Note that there are many such "special" numbers that have this problem, not 
just 9007199254740992.0:
{code:scala}
scala> 1.7168917017330176e+16 + 1.0
val res2: Double = 1.7168917017330176E16

scala> 1.7168917017330176e+16 + 2.0
val res3: Double = 1.7168917017330178E16
{code}

> Sum of floats/doubles may be incorrect depending on partitioning
> ----------------------------------------------------------------
>
>                 Key: SPARK-47024
>                 URL: https://issues.apache.org/jira/browse/SPARK-47024
>             Project: Spark
>          Issue Type: Bug
>          Components: SQL
>    Affects Versions: 3.4.2, 3.5.0, 3.3.4
>            Reporter: Nicholas Chammas
>            Priority: Major
>              Labels: correctness
>
> I found this problem using 
> [Hypothesis|https://hypothesis.readthedocs.io/en/latest/].
> Here's a reproduction that fails on {{{}master{}}}, 3.5.0, 3.4.2, and 3.3.4 
> (and probably all prior versions as well):
> {code:python}
> from pyspark.sql import SparkSession
> from pyspark.sql.functions import col, sum
> SUM_EXAMPLE = [
>     (1.0,),
>     (0.0,),
>     (1.0,),
>     (9007199254740992.0,),
> ]
> spark = (
>     SparkSession.builder
>     .config("spark.log.level", "ERROR")
>     .getOrCreate()
> )
> def compare_sums(data, num_partitions):
>     df = spark.createDataFrame(data, "val double").coalesce(1)
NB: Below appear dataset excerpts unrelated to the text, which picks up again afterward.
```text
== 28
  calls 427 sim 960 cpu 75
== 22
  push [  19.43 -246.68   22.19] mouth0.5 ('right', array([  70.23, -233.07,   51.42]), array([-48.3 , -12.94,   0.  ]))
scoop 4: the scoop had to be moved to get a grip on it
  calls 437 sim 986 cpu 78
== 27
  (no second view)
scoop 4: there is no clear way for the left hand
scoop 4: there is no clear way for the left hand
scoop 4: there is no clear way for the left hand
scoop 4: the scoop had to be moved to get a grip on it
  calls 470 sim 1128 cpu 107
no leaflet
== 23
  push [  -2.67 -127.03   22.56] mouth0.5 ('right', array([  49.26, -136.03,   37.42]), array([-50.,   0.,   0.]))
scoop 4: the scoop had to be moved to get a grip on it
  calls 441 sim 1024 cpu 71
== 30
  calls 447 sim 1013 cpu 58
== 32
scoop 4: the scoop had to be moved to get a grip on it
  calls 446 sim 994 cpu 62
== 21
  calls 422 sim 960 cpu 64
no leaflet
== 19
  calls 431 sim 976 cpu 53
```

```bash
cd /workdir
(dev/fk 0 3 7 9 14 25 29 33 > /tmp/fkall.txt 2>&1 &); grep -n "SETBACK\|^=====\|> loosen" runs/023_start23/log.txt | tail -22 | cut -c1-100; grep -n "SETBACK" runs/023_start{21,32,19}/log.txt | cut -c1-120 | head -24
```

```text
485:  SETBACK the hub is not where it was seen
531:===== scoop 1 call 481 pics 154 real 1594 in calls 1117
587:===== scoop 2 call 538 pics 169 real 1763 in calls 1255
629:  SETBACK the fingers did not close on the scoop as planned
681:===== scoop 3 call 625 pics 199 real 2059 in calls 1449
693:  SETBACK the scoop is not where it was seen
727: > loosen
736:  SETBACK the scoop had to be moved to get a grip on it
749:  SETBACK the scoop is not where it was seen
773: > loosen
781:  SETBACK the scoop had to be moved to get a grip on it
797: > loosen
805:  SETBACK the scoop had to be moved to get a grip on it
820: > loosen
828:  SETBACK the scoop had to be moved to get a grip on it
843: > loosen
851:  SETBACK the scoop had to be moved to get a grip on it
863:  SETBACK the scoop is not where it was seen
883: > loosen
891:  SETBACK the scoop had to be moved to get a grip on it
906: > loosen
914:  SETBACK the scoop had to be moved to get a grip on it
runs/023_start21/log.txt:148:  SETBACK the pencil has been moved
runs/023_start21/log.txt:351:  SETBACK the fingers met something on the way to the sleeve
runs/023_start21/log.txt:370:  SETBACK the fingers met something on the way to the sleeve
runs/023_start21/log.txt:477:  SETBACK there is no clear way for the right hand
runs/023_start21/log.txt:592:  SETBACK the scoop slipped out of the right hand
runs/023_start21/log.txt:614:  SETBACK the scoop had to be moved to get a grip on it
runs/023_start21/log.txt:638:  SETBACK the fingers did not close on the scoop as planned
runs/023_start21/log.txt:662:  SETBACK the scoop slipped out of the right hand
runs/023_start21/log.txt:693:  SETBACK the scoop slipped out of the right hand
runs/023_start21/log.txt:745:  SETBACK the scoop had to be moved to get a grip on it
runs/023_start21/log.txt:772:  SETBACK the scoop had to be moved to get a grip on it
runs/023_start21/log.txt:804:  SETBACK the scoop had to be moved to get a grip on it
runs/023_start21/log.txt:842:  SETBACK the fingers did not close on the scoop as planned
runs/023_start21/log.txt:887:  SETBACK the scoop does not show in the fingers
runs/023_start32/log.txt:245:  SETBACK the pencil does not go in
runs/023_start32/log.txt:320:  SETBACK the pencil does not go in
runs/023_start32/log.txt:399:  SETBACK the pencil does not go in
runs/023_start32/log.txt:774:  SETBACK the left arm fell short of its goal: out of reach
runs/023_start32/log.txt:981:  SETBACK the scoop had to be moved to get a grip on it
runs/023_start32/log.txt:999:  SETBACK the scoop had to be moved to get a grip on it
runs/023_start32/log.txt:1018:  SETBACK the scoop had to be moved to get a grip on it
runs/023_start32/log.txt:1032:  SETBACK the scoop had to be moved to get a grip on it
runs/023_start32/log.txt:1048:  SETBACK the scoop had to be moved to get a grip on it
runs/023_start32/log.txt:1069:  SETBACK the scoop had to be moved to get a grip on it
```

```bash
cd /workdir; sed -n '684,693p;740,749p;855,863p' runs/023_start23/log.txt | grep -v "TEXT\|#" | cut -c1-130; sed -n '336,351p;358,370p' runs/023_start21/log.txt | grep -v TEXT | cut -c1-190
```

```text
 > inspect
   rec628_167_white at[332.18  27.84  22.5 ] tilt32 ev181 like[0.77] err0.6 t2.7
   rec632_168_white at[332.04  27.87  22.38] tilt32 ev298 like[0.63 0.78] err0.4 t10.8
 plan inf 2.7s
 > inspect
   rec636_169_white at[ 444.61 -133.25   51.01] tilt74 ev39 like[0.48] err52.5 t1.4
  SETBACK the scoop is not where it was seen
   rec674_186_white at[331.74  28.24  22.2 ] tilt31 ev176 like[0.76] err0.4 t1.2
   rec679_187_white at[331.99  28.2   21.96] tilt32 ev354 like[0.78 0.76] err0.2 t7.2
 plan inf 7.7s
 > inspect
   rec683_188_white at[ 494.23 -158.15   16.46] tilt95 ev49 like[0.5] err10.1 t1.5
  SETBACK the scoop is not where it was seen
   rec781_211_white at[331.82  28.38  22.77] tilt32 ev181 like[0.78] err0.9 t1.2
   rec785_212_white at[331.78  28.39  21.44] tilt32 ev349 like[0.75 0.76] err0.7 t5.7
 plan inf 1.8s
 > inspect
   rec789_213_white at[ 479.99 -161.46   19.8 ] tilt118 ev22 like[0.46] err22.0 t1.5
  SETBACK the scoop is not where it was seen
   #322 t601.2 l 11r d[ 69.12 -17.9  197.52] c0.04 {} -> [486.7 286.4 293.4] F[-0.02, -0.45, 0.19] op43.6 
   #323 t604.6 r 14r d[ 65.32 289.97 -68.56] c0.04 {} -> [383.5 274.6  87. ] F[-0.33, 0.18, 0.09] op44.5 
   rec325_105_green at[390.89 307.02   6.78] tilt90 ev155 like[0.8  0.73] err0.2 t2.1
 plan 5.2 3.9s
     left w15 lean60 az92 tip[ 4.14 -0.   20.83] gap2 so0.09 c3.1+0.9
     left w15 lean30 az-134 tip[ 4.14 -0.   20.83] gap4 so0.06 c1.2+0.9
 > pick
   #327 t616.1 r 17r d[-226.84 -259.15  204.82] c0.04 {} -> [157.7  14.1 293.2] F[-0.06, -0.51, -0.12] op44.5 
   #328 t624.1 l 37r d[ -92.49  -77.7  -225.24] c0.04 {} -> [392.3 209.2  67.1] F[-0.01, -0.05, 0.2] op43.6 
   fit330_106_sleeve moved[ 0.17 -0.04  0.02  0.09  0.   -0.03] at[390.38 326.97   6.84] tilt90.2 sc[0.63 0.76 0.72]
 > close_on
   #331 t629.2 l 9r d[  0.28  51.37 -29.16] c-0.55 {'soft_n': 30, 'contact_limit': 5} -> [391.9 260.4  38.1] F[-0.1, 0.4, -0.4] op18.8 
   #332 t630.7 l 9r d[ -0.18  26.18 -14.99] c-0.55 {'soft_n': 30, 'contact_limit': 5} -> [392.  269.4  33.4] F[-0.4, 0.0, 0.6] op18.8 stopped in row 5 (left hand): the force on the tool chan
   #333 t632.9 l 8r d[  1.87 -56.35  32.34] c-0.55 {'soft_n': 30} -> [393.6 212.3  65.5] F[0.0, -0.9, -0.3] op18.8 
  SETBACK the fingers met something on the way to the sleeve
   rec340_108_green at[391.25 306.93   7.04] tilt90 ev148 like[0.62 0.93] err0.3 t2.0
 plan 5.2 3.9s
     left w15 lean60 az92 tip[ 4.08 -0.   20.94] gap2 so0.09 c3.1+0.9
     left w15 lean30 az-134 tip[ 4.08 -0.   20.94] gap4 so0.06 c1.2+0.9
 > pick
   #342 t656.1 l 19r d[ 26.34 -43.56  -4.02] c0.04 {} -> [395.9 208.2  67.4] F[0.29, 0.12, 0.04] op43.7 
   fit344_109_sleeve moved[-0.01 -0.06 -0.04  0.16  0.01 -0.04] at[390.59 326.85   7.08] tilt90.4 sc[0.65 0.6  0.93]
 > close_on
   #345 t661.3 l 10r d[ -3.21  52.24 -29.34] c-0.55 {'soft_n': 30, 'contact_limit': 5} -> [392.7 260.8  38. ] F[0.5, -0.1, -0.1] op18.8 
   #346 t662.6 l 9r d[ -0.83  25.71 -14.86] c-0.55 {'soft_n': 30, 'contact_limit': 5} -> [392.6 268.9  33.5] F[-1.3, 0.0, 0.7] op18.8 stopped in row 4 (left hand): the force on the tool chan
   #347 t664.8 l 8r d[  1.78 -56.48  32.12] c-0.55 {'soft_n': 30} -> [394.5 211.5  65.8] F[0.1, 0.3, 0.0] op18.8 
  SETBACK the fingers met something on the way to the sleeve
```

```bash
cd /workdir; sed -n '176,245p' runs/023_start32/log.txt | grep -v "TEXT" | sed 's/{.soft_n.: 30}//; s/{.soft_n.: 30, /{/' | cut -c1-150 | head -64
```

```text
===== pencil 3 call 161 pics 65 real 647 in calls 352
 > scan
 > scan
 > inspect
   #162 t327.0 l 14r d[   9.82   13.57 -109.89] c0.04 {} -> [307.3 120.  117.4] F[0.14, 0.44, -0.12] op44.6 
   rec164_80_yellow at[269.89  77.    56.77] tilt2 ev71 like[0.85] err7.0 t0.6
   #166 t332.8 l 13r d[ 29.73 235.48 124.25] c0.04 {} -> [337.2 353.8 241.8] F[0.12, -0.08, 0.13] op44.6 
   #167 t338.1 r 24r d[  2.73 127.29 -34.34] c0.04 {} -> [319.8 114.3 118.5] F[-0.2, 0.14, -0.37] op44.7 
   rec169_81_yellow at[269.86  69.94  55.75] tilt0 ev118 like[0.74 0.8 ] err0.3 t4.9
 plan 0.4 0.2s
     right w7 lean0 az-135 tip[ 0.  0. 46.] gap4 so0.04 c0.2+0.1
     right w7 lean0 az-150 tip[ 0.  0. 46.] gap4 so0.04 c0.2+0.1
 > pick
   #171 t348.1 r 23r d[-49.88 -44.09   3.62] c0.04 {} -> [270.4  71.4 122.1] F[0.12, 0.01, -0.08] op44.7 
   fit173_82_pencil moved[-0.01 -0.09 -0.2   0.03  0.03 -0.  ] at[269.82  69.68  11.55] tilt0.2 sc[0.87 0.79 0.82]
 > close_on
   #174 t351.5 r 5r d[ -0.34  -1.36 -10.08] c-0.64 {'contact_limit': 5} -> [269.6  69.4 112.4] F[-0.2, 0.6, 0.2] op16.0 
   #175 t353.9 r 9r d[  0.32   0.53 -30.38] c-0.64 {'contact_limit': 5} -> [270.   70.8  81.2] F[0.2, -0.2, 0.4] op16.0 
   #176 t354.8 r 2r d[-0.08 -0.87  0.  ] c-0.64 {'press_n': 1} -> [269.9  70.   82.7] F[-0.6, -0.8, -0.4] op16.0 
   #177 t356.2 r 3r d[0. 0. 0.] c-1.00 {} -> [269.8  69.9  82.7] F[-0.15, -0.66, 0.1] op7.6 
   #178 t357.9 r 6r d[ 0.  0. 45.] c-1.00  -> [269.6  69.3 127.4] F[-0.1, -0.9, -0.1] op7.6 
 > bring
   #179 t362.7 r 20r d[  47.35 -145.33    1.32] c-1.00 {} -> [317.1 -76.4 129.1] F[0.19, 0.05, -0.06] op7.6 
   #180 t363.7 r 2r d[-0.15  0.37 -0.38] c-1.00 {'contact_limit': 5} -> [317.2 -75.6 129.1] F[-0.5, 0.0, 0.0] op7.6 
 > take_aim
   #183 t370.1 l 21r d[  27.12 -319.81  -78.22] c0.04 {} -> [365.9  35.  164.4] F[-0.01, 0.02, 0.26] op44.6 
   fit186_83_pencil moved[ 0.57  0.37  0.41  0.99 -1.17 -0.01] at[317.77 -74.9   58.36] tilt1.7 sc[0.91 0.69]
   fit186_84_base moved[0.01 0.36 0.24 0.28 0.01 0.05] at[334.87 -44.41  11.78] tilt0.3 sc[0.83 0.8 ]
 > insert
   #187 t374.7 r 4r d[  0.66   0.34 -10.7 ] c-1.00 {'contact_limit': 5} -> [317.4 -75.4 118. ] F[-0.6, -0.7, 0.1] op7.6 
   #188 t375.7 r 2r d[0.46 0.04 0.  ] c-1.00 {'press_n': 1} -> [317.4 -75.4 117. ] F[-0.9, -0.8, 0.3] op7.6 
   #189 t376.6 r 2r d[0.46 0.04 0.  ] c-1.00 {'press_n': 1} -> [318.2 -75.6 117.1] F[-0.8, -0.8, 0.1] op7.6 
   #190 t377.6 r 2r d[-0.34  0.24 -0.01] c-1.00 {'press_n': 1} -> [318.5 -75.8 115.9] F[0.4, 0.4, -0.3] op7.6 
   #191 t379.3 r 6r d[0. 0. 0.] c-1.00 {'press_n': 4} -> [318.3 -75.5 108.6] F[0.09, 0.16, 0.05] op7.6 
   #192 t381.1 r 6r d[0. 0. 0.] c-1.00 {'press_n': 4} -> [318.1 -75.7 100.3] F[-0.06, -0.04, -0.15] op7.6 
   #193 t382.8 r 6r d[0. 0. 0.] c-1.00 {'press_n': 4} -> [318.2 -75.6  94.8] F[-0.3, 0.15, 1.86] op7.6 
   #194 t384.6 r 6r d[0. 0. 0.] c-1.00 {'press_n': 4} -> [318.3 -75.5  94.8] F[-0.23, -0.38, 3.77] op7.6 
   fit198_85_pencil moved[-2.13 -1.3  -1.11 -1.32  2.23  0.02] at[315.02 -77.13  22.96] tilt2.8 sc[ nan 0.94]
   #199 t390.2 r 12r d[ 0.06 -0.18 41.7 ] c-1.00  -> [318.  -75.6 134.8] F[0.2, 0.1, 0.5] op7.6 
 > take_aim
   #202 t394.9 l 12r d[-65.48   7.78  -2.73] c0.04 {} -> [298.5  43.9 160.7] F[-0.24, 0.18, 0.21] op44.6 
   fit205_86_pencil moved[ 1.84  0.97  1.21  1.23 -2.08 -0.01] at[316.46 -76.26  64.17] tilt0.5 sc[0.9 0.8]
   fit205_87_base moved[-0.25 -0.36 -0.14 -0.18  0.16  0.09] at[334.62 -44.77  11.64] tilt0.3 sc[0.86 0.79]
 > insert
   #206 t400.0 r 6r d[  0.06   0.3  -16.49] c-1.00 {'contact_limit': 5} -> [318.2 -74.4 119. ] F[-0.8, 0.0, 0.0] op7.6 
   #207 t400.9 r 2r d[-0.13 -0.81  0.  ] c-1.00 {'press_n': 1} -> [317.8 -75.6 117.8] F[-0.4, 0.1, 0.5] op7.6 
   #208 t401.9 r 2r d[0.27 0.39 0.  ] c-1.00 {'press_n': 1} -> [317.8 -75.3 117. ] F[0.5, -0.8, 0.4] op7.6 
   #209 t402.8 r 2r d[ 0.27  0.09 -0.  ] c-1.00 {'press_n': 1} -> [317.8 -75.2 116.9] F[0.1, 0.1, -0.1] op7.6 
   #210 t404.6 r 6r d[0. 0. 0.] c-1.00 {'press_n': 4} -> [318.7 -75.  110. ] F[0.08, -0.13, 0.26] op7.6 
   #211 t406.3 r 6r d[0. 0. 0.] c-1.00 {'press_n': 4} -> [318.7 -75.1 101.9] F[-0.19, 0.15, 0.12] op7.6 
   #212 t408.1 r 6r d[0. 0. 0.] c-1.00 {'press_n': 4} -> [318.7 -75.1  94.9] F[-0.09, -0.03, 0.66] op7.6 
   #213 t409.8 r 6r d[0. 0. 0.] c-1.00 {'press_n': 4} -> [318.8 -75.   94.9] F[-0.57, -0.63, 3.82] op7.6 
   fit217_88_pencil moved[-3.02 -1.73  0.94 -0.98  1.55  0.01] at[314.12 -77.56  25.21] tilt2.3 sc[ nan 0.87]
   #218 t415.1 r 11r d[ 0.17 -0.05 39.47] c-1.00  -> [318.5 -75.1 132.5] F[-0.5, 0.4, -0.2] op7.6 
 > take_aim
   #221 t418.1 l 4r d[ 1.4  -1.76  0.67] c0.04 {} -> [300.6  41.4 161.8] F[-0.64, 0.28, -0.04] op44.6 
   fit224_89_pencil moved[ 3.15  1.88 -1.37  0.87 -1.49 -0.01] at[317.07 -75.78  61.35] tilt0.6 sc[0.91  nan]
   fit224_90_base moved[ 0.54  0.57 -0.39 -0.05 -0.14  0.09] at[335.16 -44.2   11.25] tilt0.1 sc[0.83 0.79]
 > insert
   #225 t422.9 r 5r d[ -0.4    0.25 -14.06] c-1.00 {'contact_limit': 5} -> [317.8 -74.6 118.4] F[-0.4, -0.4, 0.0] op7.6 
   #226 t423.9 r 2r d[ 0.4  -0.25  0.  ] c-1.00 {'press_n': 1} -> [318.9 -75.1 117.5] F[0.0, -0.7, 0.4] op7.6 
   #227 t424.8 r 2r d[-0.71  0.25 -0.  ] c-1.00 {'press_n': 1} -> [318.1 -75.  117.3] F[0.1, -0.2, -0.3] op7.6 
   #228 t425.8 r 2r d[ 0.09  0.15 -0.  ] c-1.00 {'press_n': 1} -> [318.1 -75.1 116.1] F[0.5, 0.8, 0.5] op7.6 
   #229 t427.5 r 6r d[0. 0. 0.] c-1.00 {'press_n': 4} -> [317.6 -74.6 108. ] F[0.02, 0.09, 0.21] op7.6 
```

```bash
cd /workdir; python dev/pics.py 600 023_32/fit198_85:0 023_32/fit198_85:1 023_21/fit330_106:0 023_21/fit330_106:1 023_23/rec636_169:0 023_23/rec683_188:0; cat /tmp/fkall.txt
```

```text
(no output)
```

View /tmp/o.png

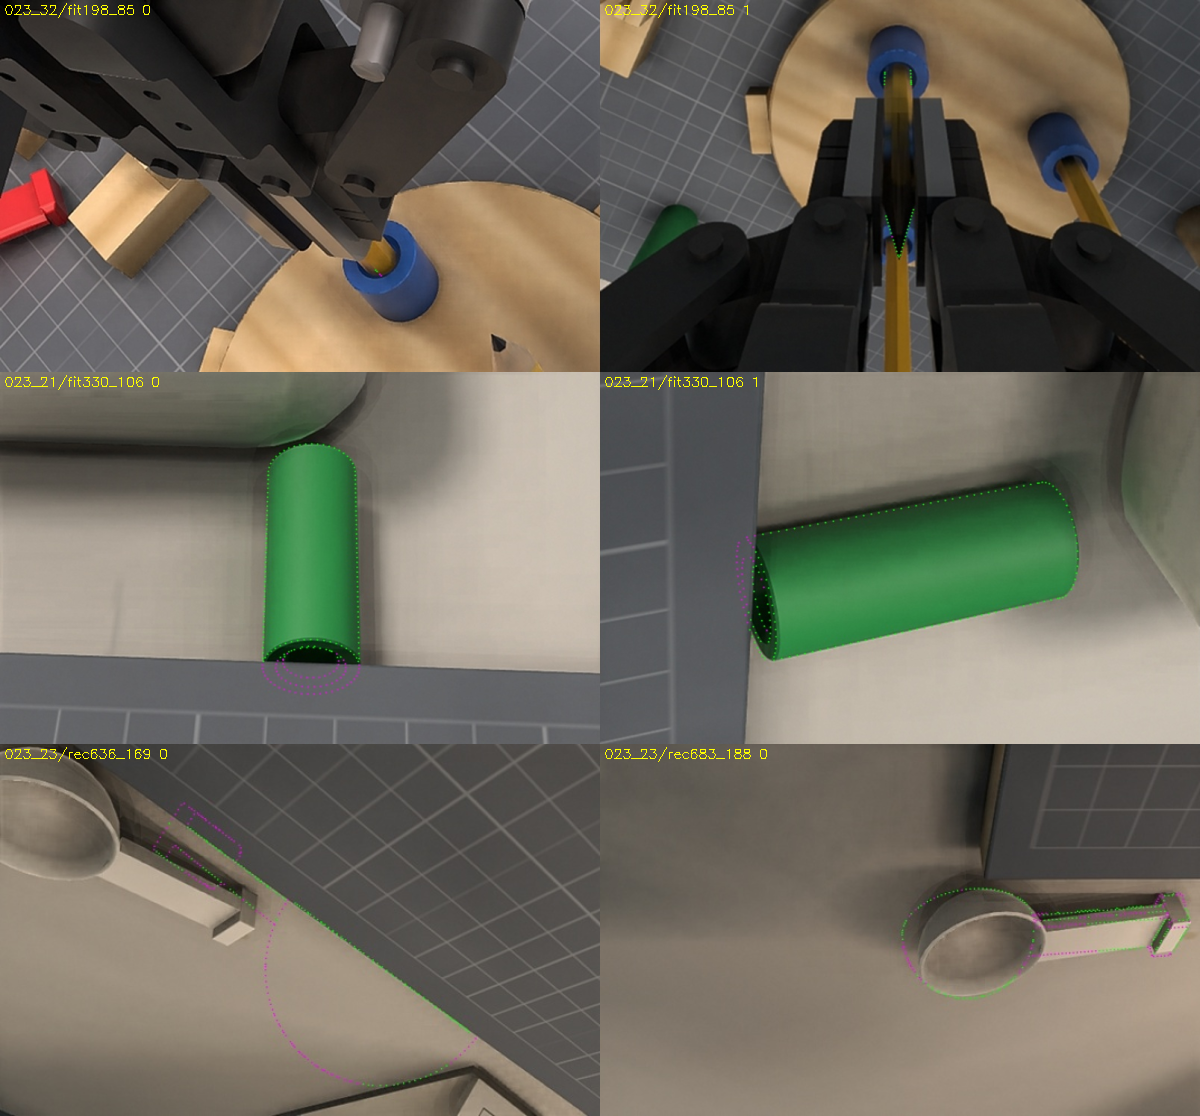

>     result1 = df.agg(sum(col("val"))).collect()[0][0]
>     df = spark.createDataFrame(data, "val double").repartition(num_partitions)
>     result2 = df.agg(sum(col("val"))).collect()[0][0]
>     assert result1 == result2, f"{result1}, {result2}"
> if __name__ == "__main__":
>     print(compare_sums(SUM_EXAMPLE, 2))
> {code}
> This fails as follows:
> {code:python}
> AssertionError: 9007199254740994.0, 9007199254740992.0
> {code}
> I suspected some kind of problem related to code generation, so tried setting 
> all of these to {{{}false{}}}:
>  * {{spark.sql.codegen.wholeStage}}
>  * {{spark.sql.codegen.aggregate.map.twolevel.enabled}}
>  * {{spark.sql.codegen.aggregate.splitAggregateFunc.enabled}}
> But this did not change the behavior.
> Somehow, the partitioning of the data affects the computed sum.